We were listening to, ‘Rockin’ Back Inside My Heart’ by Julee Cruise in 1989.
It was from the appropriately named album ‘Floating into the Night’, and it sits very comfortably in the genre of Dream Pop.
Wistful and beautiful, the song was created by David Lynch of Twin Peaks fame. Like most Lynch projects, the song and the accompanying video have a surreal, dreamlike quality.
The song is tightly bound to memories of a friend of mine named Paul Kennedy.
Any song by Big Country will remind me of Paul (especially, ‘Chance’). Another (quite dodgy) song called, ‘Never Gonna Give You Up’ – no, not the Rick Astley one – by Musical Youth (remember, ‘Pass the Dutchie’?) was another of his favourites and always brings him to mind.
He also haunts the corridors of the two OMD albums, ‘Junk Culture’ and ‘Crush’.
But when I hear ‘Rockin’ Back Inside My Heart’, it puts him back in the room with me and I can see him blissing out to the child-like Julee Cruise vocal. The song blew Paul’s mind.
Paul passed away in 2017. For years before he died we were no longer bosom buddies – like many, down the years we’d developed different interests and our paths had diverged (also, I became an anti-social hermit). But whenever we bumped into each other, we’d enjoy catching up.
As youngsters though, we had been joined at the hip. From primary school, through high school, through the army years and into young adulthood, we were two peas in a pod.
Our parents were expat drinking friends – his Liverpudlian, mine Glaswegian. His parents and mine were lured to South Africa by a 1970’s emigration/recruitment campaign in Britain that invited people to, ‘come to sunny South Africa for the time of your life!’
I think many came for the sunshine, and then stayed to gorge on the cheap booze and meat. As kids our playgrounds were the streets around the Alberton and Newmarket hotels, our parents favourite watering holes.
Obviously, after years of friendship I have a thousand memories of Paul. I’ll recount just a few here that always bring a smile to my face.
Early memories would have been around 1978/79 – at the end of primary school, going into high school. Semi-regularly, on Sunday nights Paul would stay over at my house and we’d listen to Casey Kasem’s American Top 40 countdown radio show.
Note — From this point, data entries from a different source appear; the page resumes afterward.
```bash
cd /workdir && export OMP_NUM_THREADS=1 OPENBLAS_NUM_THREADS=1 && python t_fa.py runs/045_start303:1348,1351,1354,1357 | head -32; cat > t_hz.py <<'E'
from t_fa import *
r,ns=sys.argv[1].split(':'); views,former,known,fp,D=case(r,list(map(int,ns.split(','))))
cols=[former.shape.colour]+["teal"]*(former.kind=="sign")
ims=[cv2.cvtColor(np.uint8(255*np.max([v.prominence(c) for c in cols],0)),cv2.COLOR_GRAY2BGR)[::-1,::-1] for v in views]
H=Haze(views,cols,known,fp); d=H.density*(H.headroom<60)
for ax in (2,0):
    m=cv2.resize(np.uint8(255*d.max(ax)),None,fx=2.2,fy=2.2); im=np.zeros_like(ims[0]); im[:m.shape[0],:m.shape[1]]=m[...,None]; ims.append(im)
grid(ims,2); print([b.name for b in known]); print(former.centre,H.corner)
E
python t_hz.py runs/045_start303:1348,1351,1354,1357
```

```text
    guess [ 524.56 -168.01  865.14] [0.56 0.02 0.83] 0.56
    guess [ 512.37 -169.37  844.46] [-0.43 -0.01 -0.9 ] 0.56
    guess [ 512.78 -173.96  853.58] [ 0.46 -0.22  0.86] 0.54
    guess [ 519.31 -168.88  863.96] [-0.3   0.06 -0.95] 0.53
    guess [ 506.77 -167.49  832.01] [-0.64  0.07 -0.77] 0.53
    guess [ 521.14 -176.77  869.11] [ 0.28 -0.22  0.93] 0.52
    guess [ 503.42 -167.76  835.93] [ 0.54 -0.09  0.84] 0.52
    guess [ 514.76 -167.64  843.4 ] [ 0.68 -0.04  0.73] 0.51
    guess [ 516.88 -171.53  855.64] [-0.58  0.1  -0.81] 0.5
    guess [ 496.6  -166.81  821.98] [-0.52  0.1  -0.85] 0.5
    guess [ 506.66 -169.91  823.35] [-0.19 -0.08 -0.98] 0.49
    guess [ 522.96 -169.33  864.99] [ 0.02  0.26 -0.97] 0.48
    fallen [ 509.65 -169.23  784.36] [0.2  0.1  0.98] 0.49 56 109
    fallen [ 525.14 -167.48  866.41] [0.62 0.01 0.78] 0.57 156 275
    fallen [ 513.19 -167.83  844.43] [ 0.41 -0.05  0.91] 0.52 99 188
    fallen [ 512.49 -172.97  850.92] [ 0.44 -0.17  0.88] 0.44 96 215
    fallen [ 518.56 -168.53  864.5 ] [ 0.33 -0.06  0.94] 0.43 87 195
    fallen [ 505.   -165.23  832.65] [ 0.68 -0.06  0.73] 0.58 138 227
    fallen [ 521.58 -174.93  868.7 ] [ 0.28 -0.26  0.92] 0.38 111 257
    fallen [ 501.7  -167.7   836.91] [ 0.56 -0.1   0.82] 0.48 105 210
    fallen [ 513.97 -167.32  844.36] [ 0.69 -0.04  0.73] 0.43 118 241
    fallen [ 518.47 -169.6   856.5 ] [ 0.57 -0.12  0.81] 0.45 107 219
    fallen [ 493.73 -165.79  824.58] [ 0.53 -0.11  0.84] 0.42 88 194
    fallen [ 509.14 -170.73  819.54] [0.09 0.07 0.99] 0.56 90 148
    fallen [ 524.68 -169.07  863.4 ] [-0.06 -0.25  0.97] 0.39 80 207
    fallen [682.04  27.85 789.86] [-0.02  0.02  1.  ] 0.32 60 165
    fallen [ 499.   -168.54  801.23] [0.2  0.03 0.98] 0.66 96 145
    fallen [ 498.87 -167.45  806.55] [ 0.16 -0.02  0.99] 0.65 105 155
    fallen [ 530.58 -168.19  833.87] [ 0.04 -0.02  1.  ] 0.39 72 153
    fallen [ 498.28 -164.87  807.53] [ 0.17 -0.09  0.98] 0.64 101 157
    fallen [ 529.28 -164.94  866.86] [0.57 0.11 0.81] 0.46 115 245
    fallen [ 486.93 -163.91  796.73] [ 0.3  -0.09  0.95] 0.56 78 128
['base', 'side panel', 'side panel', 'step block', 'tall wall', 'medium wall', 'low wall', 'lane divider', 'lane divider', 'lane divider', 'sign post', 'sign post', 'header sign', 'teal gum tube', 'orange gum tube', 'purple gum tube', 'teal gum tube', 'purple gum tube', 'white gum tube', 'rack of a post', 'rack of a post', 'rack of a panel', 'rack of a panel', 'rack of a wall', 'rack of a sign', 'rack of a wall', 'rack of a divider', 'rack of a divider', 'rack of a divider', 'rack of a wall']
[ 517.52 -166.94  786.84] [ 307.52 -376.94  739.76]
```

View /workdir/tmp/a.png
At that time, the charts were saturated by The Bee Gees as the disco era was dying a slow death. Saturday Night Fever, Grease and then the Spirits Having Flown album dominated the charts as the decade drew to a close. Another couple of songs on the countdown would’ve been Donna Summer’s, ‘Last Dance’, (from the soundtrack to the movie, ‘Thank God it’s Friday’) as well as, ‘I Love the Nightlife’ by Alicia Bridges (from the soundtrack to the movie, ‘Love at First Bite’).
While we listened to the countdown, we’d sit on the carpet in front of the radio and play chess. Paul would win a few games, I’d win a few games. Even if I say so myself…we were both fucking rubbish at chess. This lack of brain power would continue into high school where we’d compete against each other for the title of, ‘Worst Ever Maths Student’, and the coveted white Dunce cap.
Paul’s family moved house more often than most, but when we started high school, we were living around the corner from each other.
Just off the main road on the way out of our neighborhood, there was a farmhouse and a small holding. Today, the open piece of land that was ‘the farm’, is now a golf driving range. The old farmhouse is now a garden centre.
It wasn’t a very impressive farm. A chainlink wire fence encircled the open field that stood empty most of the time. Every so often, a solitary horse would make an appearance.
Walking past the farm on the way home one day, Paul and I spotted the horse out in the field. We thought we’d take a diagonal shortcut across the field and see if we could get a closer look at the horse, maybe even stroke it. We jumped the fence and set off toward the horse, standing on the far side, near the farmhouse. As we approached it, a farmworker in overalls and Wellingtons appeared from the farmhouse behind the horse.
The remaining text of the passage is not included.